Why I Chose My Journey to Angular

Tharmi Vijayakumaran
4 min readOct 24, 2020

Routing(Part 2)

Episode 6

In our previous tutorial we learned fundamental concepts in Routing. In this tutorial we are going to learn Routing in depth.

Hey What is <router-outlet> ??

Is there only one <router-outlet> exists on your angular application??

A <router-outlet> directive acts as a placeholder that Angular dynamically fills based on the current router state. When the user use the application and routes to another component, then the component’s template will be displayed within the routerOutlet.

So.. I am asking you, if you want to display more than one template in a page then, how can you do that? Here our child routes come into play. When a primary routerOutlet is displaying, the child routes component template displayed in the inner component routerOutlet in the same page. So our answer is revealed, there can be more than one routerOutlet.

Ok… We have been learning about routing from previous tutorial, we know how important routing is. So how do you protect your routes. If you allow routes to access to anybody without any restriction, it won’t be a secure application. So what shall we do?

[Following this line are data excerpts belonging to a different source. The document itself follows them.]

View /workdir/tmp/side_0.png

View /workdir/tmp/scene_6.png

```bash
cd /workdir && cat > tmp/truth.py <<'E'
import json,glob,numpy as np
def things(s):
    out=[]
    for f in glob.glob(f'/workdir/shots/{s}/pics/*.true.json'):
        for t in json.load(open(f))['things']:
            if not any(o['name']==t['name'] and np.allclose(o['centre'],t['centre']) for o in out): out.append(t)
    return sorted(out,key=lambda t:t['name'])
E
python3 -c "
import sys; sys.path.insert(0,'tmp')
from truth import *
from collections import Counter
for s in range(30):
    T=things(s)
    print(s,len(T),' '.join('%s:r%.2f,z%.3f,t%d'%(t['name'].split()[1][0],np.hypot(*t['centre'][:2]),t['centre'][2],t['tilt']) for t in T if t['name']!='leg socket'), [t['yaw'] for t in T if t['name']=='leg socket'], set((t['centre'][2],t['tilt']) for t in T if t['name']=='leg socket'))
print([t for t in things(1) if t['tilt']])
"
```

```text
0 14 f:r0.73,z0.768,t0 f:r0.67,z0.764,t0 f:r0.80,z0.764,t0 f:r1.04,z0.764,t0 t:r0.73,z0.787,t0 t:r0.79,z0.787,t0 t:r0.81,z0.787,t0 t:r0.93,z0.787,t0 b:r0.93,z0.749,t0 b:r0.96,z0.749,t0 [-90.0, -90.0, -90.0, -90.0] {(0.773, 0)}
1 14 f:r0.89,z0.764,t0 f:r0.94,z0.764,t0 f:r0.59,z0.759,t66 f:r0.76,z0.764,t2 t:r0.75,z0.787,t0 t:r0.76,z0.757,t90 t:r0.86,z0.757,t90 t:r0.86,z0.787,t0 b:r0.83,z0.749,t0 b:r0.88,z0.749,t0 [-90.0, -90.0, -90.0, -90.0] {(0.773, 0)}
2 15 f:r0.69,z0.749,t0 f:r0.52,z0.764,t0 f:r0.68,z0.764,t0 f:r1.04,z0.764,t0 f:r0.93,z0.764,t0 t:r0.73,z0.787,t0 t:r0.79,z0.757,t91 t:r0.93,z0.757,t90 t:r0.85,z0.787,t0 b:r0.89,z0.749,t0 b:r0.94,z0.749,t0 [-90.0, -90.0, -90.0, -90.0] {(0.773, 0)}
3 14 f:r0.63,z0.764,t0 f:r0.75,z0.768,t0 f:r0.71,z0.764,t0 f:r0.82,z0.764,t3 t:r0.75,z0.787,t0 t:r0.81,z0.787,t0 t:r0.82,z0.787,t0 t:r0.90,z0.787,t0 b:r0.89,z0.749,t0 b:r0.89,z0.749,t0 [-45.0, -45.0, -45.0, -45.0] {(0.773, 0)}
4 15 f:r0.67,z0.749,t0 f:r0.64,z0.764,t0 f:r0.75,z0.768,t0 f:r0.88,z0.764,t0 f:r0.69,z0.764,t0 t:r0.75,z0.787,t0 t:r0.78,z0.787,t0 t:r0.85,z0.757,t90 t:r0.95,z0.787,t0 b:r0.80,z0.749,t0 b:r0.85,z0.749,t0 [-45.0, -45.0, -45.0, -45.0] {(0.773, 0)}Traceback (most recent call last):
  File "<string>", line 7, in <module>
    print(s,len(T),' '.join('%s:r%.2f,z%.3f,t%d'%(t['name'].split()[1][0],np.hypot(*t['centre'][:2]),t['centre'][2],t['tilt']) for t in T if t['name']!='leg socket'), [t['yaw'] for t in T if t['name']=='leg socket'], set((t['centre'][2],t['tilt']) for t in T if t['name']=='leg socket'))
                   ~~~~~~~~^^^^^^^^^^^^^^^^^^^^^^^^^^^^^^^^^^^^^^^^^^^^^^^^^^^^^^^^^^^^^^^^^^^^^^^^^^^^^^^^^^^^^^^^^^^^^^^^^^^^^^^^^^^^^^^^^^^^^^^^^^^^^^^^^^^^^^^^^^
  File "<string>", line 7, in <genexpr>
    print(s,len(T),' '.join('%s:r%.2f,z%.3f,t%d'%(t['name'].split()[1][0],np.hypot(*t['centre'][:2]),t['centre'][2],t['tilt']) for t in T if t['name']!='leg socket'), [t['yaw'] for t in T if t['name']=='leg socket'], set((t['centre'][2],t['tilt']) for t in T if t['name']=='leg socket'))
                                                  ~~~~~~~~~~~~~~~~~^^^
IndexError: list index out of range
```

We have to guard our routes. Some of the instances where guarding route is essential are

  • Only allows to authenticated and authorised user
  • Remind user about unsaved changes, when they try to leave from that route.
  • In a multi part component form, allow the user to navigate from one component to another if only the given data is valid.
  • Fetching data before accessing a route.

Guarding interfaces can be categorised into

  • CanActivate
  • CanActivateChild
  • CanDeactivate
  • CanLoad
  • Resolve

All the routing guards are service class.

CanActivate Guard

CanActivate route can be used to check any criteria that need to be true before navigate to route. For example, ensure prerequisites. It limit the access to route.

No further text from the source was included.